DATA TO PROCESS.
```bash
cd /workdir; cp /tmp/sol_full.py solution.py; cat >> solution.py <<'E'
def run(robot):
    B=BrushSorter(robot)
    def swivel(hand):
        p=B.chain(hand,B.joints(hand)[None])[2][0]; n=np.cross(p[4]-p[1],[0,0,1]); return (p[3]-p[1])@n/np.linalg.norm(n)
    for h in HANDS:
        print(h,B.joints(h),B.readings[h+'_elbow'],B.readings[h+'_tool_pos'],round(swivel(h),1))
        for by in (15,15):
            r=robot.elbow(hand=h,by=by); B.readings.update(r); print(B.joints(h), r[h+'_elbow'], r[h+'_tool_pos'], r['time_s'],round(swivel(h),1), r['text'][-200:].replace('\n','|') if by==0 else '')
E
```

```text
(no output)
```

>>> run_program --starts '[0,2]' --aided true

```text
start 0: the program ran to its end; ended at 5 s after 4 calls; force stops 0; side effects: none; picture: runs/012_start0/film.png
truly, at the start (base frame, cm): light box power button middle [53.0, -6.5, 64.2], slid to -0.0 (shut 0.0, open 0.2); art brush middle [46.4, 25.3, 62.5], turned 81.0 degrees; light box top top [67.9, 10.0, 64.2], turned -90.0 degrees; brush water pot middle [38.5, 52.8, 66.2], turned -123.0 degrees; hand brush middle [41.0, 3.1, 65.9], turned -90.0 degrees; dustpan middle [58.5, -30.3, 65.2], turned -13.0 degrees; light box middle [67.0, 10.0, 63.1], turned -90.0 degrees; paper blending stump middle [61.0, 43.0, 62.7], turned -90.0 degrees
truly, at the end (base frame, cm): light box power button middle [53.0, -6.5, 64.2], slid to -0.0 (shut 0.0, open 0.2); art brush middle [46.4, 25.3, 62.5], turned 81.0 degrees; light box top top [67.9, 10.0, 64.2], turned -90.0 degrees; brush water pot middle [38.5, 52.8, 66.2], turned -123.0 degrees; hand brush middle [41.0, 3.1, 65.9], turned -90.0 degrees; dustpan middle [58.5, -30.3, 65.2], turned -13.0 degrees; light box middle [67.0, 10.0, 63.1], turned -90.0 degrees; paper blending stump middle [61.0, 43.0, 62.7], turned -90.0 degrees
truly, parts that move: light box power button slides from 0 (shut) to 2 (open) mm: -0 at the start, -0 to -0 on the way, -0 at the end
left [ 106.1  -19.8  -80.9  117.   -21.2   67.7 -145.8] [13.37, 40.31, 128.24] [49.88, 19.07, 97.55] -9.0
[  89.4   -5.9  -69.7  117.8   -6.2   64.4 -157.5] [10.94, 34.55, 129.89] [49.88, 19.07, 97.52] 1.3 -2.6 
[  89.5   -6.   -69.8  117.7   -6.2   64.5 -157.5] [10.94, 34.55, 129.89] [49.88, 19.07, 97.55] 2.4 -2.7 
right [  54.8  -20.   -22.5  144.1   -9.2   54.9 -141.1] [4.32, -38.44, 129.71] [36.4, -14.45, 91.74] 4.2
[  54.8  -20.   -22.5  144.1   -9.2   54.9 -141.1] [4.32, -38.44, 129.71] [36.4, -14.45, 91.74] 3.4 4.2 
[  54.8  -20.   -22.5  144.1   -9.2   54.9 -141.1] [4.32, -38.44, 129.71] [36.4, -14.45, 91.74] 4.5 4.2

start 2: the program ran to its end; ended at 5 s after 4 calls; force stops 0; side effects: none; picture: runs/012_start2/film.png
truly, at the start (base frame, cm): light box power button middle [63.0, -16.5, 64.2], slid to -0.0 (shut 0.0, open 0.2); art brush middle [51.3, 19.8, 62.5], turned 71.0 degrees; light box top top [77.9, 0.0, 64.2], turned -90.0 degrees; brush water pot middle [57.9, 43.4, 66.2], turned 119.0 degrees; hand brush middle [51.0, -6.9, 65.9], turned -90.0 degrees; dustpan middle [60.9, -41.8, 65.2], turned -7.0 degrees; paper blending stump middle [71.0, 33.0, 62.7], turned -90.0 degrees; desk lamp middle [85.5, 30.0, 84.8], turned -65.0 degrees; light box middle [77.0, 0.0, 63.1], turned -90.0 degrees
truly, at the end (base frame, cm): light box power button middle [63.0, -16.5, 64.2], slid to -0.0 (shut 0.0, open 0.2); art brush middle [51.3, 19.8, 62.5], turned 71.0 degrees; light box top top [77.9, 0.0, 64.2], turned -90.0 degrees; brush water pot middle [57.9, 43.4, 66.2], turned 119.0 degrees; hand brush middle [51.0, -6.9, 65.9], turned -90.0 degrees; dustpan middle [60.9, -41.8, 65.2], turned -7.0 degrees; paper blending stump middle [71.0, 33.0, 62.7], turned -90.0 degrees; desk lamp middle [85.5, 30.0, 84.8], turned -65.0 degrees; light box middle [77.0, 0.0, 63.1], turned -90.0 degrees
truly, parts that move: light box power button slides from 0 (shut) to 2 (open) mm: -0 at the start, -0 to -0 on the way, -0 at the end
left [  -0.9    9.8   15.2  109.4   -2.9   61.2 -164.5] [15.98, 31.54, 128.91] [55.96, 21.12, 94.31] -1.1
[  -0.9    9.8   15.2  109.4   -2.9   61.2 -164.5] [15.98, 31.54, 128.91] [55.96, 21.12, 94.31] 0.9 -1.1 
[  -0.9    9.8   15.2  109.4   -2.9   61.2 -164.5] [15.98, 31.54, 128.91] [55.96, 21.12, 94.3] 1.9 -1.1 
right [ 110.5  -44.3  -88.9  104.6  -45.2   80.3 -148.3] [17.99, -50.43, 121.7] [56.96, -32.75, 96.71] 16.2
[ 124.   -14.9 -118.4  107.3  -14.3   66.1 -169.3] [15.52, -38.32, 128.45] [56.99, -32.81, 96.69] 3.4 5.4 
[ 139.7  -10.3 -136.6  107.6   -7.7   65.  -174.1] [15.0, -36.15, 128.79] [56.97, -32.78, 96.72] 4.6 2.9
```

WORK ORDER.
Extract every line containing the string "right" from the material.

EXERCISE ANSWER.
right [  54.8  -20.   -22.5  144.1   -9.2   54.9 -141.1] [4.32, -38.44, 129.71] [36.4, -14.45, 91.74] 4.2
right [ 110.5  -44.3  -88.9  104.6  -45.2   80.3 -148.3] [17.99, -50.43, 121.7] [56.96, -32.75, 96.71] 16.2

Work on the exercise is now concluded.